Ks. Tadeusz Biały: - Pani Moniko! Proszę przyjąć na początek gratulacje z okazji daru macierzyństwa i opowiedzieć w słowach kilku o swojej małej radości…
Monika Brewczak: - Moja maleńka radość to trzymiesięczny Michałek, który od września zagościł w naszym domu i sprawił, że wszystko kręci się wokół niego. Jest bardzo pogodny i już nawet sam śpiewa sobie kołysanki, takie dziecięce: a a a… Starszy syn Mateusz za nim wprost przepada i gdy zdarzy się, że mały zapłacze, to mówi do niego: „Misiu, nie płacz, odważne Michałki nigdy nie płaczą…”.
- A teraz krótko o zespole „Soul” i samej płycie. Jakim kluczem kierowała się Pani przy doborze kolęd?

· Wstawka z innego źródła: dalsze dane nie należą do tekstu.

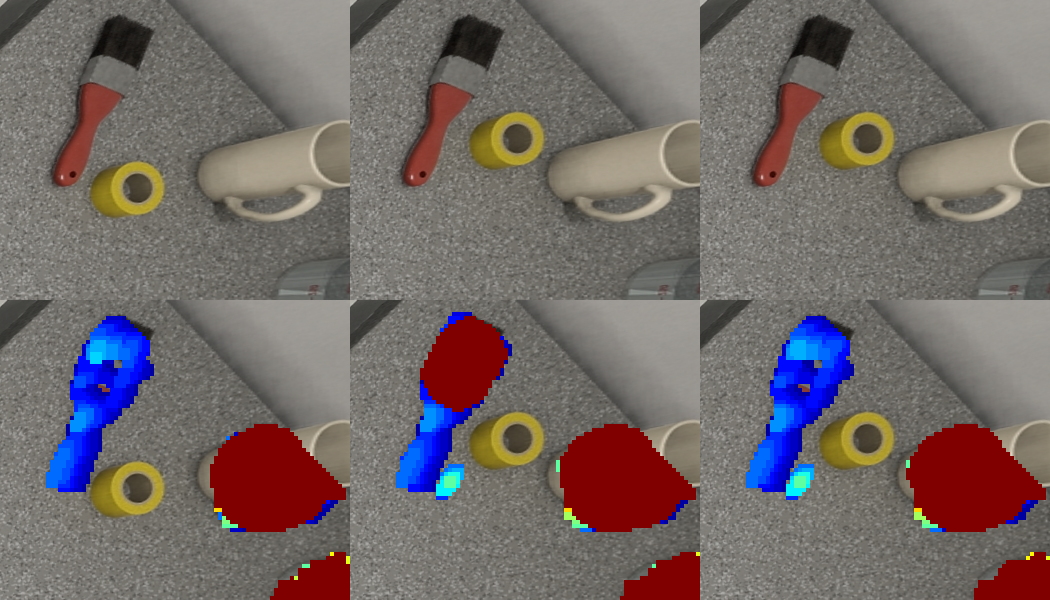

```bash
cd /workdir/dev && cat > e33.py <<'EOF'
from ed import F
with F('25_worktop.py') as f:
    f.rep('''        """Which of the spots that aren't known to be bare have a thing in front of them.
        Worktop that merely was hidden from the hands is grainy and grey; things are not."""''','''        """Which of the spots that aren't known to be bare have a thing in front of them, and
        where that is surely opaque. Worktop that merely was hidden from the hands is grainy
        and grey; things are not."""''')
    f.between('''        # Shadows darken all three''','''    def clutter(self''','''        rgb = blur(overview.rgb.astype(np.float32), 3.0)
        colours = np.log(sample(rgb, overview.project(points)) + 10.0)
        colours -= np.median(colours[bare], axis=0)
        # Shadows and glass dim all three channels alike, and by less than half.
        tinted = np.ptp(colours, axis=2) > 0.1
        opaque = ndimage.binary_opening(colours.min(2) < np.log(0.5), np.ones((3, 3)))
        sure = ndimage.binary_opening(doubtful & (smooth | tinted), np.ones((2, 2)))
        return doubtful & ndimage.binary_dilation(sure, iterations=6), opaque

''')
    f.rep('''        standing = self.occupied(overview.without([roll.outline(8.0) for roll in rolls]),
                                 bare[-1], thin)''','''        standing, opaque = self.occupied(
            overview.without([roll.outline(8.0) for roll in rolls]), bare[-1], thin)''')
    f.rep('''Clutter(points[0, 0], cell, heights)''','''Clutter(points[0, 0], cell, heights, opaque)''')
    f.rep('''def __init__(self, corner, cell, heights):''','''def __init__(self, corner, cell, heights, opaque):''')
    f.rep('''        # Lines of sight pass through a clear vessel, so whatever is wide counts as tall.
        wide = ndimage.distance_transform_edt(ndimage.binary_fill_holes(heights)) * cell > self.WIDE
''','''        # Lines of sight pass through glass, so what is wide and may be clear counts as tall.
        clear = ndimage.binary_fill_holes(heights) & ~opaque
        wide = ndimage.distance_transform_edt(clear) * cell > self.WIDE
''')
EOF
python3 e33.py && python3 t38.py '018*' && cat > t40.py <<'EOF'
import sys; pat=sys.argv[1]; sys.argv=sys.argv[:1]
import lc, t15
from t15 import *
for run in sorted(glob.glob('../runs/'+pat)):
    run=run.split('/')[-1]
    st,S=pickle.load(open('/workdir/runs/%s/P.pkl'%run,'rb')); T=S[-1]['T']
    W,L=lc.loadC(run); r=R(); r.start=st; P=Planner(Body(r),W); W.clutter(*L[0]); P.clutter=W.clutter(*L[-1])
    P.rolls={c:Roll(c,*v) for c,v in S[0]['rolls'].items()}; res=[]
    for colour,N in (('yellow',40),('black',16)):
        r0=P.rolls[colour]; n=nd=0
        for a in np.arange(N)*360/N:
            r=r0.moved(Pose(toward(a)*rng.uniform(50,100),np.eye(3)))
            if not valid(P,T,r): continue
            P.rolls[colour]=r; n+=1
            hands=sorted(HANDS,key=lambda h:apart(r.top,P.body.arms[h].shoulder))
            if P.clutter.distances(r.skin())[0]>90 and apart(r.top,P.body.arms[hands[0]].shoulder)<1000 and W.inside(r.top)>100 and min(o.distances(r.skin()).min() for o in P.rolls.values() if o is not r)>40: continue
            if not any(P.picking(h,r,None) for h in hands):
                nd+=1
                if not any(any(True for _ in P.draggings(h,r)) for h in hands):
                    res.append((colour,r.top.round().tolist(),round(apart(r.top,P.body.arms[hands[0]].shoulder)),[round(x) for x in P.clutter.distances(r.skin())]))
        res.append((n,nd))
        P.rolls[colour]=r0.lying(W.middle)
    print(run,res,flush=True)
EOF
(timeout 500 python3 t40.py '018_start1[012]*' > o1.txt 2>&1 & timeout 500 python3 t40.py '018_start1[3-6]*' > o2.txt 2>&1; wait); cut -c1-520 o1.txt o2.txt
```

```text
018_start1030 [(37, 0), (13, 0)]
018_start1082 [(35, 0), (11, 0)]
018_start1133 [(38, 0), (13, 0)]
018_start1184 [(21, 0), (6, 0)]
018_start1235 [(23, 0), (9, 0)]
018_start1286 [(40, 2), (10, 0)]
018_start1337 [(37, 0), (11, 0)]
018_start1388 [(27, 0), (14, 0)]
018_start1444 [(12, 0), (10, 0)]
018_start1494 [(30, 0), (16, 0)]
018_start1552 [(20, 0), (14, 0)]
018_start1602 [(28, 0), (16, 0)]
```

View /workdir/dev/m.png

Pomóż w rozwoju naszego portalu
- Zespół „Soul” to moja druga radość (jest jeszcze grupa dziecięca „Souliki”), tylko nie taka maleńka, bo liczy prawie 20 osób. Na koncertach śpiewamy jednak w mniejszym składzie, ok. 15 dziewcząt. Płytę „Kolędy” nagrałam jeszcze z poprzednim składem i nakład jej, niestety, już się wyczerpał. Wybierając utwory chciałam podarować słuchaczom coś nowego, oryginalnie zaaranżowanego, dlatego poprosiłam do współpracy kolegę, Konrada Oklejewicza, który mi w tym bardzo pomógł. Na płycie znalazły się utwory, które wykonywaliśmy wcześniej na koncertach, a ponieważ bardzo się podobały, musiały na niej zaistnieć. Wydanie płyty było możliwe dzięki wygraniu przez nas w 2002 r. największego Festiwalu Kolęd i Pastorałek w Będzinie. Wyśpiewaliśmy tam Grand Prix, co było dla nas wielkim wyróżnieniem, bo staliśmy się przez to najlepszymi „kolędnikami” w Polsce. Kolejnym powodem do radości było nasze drugie miejsce w kategorii chórów młodzieżowych na XXXV Ogólnopolskim Turnieju Chórów „Legnica Cantat” w 2004 r. w Legnicy, wyróżnienie na V Ogólnopolskim Konkursie Chórów Kościelnych „Caecilianum” w 2005 r. w Warszawie, jak również zaproszenie i udział w III Festiwalu Chóralnym „Warsaw Gospel Days” w Warszawie w 2004 r. Są to najważniejsze nasze osiągnięcia, bo przez cały okres naszej działalności wokalnej uczestniczyliśmy w kilkudziesięciu festiwalach, z których dzięki Bożej Opatrzności zawsze wracaliśmy dumni z otrzymanych nagród.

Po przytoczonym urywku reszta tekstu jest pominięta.